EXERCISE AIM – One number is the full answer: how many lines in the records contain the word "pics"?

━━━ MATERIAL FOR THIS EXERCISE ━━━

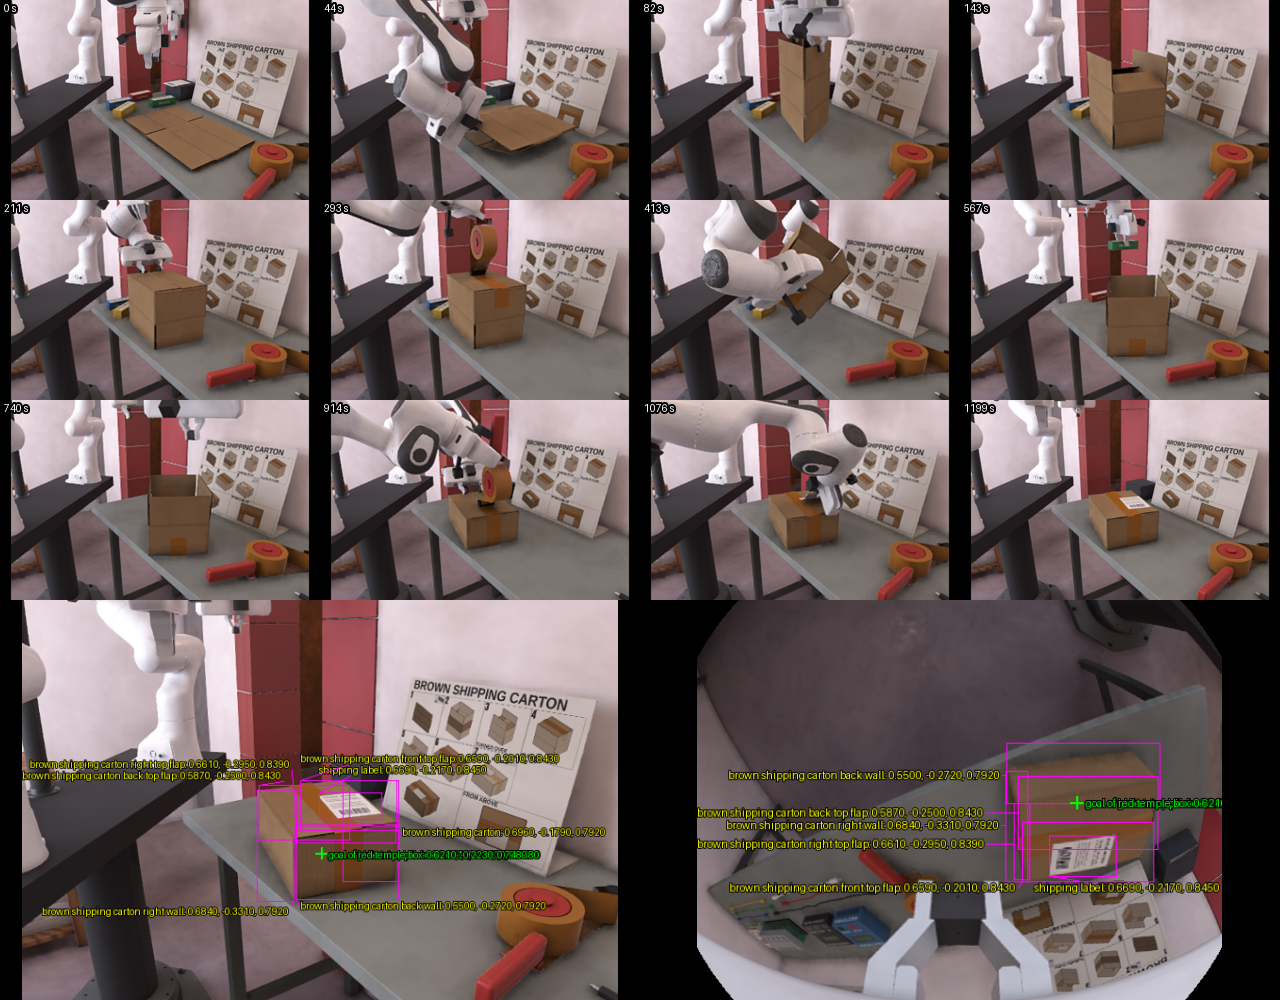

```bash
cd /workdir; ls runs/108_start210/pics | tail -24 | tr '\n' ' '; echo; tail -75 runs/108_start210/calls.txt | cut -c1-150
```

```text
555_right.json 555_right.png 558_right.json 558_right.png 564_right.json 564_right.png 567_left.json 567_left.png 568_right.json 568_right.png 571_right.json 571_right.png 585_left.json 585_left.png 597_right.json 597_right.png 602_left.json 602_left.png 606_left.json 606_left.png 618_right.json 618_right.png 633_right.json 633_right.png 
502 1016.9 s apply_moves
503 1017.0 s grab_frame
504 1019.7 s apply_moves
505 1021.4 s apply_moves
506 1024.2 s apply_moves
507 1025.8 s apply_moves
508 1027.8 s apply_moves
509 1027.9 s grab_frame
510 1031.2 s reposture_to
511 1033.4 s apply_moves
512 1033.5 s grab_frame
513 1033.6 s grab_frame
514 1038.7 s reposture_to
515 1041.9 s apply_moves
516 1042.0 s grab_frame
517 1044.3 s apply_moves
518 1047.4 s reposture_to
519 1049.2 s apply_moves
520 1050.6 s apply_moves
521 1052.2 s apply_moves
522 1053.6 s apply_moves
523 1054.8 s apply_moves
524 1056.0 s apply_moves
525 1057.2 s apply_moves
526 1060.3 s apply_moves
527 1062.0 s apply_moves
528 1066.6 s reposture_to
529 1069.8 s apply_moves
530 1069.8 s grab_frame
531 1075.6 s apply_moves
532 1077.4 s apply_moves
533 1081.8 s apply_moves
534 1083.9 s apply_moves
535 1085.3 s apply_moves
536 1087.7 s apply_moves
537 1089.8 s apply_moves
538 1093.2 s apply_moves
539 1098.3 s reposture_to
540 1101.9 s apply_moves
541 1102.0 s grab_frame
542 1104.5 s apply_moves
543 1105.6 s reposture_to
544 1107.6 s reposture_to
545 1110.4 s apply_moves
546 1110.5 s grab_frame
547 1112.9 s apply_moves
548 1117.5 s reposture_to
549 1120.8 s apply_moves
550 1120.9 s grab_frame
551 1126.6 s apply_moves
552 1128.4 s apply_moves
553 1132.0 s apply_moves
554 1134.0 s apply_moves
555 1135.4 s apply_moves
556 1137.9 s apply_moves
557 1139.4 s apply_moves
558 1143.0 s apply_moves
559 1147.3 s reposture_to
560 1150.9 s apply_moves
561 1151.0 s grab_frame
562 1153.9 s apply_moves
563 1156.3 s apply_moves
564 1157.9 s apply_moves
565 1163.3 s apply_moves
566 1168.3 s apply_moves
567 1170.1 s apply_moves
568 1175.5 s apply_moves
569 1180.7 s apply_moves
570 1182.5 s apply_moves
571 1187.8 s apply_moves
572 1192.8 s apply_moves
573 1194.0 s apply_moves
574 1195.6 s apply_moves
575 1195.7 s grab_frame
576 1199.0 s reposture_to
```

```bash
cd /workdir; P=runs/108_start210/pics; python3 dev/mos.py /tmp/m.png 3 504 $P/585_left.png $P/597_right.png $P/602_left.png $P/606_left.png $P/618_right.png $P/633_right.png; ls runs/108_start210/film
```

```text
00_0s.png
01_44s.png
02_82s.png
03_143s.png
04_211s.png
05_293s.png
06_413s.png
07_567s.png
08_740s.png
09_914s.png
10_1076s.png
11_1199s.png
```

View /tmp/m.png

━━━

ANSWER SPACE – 2